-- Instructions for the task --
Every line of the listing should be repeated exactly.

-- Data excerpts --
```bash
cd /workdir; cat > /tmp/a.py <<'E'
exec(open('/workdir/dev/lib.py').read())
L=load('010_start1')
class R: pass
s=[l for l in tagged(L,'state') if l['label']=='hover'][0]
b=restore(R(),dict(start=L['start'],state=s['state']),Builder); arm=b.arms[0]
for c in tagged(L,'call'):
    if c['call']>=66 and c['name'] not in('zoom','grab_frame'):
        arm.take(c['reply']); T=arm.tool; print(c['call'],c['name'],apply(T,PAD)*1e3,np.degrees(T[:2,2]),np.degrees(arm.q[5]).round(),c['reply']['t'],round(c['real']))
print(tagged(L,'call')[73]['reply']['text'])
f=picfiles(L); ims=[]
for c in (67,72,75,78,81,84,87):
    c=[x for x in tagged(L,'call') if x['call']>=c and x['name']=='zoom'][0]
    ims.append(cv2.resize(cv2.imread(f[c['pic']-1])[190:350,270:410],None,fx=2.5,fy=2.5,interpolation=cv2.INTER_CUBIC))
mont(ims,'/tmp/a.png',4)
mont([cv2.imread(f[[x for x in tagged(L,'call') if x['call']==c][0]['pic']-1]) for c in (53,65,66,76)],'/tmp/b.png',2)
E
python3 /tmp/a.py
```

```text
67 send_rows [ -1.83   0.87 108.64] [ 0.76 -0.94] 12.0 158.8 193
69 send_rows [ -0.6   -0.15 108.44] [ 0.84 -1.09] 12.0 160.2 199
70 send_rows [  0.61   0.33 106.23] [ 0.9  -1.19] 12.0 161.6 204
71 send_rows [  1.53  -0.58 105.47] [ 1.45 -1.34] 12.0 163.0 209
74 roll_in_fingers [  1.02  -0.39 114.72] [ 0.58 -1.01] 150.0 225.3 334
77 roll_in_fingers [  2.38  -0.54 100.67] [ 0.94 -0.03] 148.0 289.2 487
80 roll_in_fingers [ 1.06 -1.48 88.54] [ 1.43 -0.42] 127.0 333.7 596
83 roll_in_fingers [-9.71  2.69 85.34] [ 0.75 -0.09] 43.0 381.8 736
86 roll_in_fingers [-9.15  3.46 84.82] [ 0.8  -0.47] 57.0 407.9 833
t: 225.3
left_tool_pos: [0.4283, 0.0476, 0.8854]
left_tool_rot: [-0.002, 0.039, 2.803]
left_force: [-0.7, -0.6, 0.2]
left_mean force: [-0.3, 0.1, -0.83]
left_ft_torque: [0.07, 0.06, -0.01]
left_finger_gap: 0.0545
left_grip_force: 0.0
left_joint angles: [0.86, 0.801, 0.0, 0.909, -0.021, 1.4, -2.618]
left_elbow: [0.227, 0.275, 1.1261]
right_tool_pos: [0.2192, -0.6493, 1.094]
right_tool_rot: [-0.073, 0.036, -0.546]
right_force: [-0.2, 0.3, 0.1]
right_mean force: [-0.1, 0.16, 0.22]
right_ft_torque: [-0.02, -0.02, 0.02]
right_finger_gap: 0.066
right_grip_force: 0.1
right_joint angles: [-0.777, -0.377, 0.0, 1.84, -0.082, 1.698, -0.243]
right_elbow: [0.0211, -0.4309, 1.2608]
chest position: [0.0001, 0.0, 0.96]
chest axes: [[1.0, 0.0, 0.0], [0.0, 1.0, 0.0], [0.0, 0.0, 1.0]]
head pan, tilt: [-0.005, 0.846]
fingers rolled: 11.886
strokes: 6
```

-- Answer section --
```bash
cd /workdir; cat > /tmp/a.py <<'E'
exec(open('/workdir/dev/lib.py').read())
L=load('010_start1')
class R: pass
s=[l for l in tagged(L,'state') if l['label']=='hover'][0]
b=restore(R(),dict(start=L['start'],state=s['state']),Builder); arm=b.arms[0]
for c in tagged(L,'call'):
    if c['call']>=66 and c['name'] not in('zoom','grab_frame'):
        arm.take(c['reply']); T=arm.tool; print(c['call'],c['name'],apply(T,PAD)*1e3,np.degrees(T[:2,2]),np.degrees(arm.q[5]).round(),c['reply']['t'],round(c['real']))
print(tagged(L,'call')[73]['reply']['text'])
f=picfiles(L); ims=[]
for c in (67,72,75,78,81,84,87):
    c=[x for x in tagged(L,'call') if x['call']>=c and x['name']=='zoom'][0]
    ims.append(cv2.resize(cv2.imread(f[c['pic']-1])[190:350,270:410],None,fx=2.5,fy=2.5,interpolation=cv2.INTER_CUBIC))
mont(ims,'/tmp/a.png',4)
mont([cv2.imread(f[[x for x in tagged(L,'call') if x['call']==c][0]['pic']-1]) for c in (53,65,66,76)],'/tmp/b.png',2)
E
python3 /tmp/a.py
```

```text
67 send_rows [ -1.83   0.87 108.64] [ 0.76 -0.94] 12.0 158.8 193
69 send_rows [ -0.6   -0.15 108.44] [ 0.84 -1.09] 12.0 160.2 199
70 send_rows [  0.61   0.33 106.23] [ 0.9  -1.19] 12.0 161.6 204
71 send_rows [  1.53  -0.58 105.47] [ 1.45 -1.34] 12.0 163.0 209
74 roll_in_fingers [  1.02  -0.39 114.72] [ 0.58 -1.01] 150.0 225.3 334
77 roll_in_fingers [  2.38  -0.54 100.67] [ 0.94 -0.03] 148.0 289.2 487
80 roll_in_fingers [ 1.06 -1.48 88.54] [ 1.43 -0.42] 127.0 333.7 596
83 roll_in_fingers [-9.71  2.69 85.34] [ 0.75 -0.09] 43.0 381.8 736
86 roll_in_fingers [-9.15  3.46 84.82] [ 0.8  -0.47] 57.0 407.9 833
t: 225.3
left_tool_pos: [0.4283, 0.0476, 0.8854]
left_tool_rot: [-0.002, 0.039, 2.803]
left_force: [-0.7, -0.6, 0.2]
left_mean force: [-0.3, 0.1, -0.83]
left_ft_torque: [0.07, 0.06, -0.01]
left_finger_gap: 0.0545
left_grip_force: 0.0
left_joint angles: [0.86, 0.801, 0.0, 0.909, -0.021, 1.4, -2.618]
left_elbow: [0.227, 0.275, 1.1261]
right_tool_pos: [0.2192, -0.6493, 1.094]
right_tool_rot: [-0.073, 0.036, -0.546]
right_force: [-0.2, 0.3, 0.1]
right_mean force: [-0.1, 0.16, 0.22]
right_ft_torque: [-0.02, -0.02, 0.02]
right_finger_gap: 0.066
right_grip_force: 0.1
right_joint angles: [-0.777, -0.377, 0.0, 1.84, -0.082, 1.698, -0.243]
right_elbow: [0.0211, -0.4309, 1.2608]
chest position: [0.0001, 0.0, 0.96]
chest axes: [[1.0, 0.0, 0.0], [0.0, 1.0, 0.0], [0.0, 0.0, 1.0]]
head pan, tilt: [-0.005, 0.846]
fingers rolled: 11.886
strokes: 6
```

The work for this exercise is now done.